Nossos médicos, nossos cientistas, nossos químicos farmacêuticos, e nomeadamente os que fazem parte do Contingente “Henry Reeve”, devem conhecer o máximo possível sobre a Aids, sobre os métodos mais eficientes para combatê-la, e sobretudo que tais métodos se adaptem às condições concretas de cada país.
Quando as nações desenvolvidas imensamente ricas decidirem cooperar realmente com os países africanos e com outros do mundo na luta contra a Aids, necessitarão profissionais como os do Contingente “Henry Reeve”. Então se compreenderá em toda sua magnitude o valor deste passo. Os estados desenvolvidos e ricos dispõem de capital financeiro, porém não dispõem de capital humano. Para evitar a transmissão de mãe a filho, por exemplo, há que fazer uma cesárea à mãe; as mães vivem nas aldeias e os médicos do mundo desenvolvido não vão às aldeias africanas, não estão desenhados para isso.
É preciso formar os médicos que necessitam os campos, as aldeias, os bairros marginais e pobres das cidades do Terceiro Mundo. Inclusive nos países imensamente ricos, como os Estados Unidos, dezenas de milhões de afro-americanos, índios, imigrantes latinos, haitianos e outros, carecem de programa e de atendimento médico.

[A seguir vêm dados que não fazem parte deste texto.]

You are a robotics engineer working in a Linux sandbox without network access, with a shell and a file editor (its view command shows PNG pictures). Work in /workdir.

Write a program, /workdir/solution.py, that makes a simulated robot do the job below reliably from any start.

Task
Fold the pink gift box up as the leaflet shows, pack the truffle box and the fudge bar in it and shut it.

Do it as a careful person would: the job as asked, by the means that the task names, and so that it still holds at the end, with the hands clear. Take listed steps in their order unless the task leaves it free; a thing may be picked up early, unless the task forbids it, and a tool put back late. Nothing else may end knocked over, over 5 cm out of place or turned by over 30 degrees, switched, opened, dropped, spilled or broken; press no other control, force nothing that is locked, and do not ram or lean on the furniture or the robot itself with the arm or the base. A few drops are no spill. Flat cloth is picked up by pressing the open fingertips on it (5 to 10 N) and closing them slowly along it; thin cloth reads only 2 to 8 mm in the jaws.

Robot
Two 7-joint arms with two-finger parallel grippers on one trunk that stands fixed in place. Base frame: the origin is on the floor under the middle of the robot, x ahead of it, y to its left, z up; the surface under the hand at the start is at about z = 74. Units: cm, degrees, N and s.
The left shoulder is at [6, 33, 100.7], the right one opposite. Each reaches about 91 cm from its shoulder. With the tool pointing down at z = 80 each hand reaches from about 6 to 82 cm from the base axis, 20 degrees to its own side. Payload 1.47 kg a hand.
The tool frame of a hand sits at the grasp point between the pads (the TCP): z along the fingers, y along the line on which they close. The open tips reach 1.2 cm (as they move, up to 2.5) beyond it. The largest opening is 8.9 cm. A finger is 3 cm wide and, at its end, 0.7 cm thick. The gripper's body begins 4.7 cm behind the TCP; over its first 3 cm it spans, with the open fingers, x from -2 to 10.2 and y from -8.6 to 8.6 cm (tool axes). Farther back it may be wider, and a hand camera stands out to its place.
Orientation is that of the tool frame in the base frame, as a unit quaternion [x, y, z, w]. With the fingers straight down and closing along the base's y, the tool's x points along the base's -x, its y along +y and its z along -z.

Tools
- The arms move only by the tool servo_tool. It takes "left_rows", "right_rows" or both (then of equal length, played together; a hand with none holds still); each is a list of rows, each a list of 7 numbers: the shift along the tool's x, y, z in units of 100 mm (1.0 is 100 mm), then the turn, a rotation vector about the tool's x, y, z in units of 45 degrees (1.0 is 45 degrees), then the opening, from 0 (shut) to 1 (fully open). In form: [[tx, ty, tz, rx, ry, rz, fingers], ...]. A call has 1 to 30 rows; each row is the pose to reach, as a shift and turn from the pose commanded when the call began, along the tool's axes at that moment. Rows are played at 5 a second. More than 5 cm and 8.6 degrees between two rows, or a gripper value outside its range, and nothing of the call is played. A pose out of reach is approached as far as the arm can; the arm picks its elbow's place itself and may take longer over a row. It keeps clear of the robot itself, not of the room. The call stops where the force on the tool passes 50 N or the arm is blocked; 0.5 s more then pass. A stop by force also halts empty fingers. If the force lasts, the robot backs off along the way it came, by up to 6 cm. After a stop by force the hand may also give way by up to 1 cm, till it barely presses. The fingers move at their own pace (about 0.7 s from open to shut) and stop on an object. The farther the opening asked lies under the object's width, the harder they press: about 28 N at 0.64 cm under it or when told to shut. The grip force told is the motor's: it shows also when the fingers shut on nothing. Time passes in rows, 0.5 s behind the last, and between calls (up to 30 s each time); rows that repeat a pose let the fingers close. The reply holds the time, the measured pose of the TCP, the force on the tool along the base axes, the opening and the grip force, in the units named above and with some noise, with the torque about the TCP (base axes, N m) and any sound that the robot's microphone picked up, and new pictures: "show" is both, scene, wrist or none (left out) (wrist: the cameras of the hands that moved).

Nós oferecemos formar profissionais dispostos a lutarem contra a morte. Nós demonstraremos que há resposta a muitas das tragédias do planeta. Nós demonstramos que o ser humano pode e deve ser melhor. Nós demonstramos o valor da consciência e da ética. Nós oferecemos vida.
Vivam os defensores da vida que hoje se gradúam!
Vivam as médicas e os médicos capazes de vencer a morte!
Viva o glorioso Contingente Internacional “Henry Reeve”!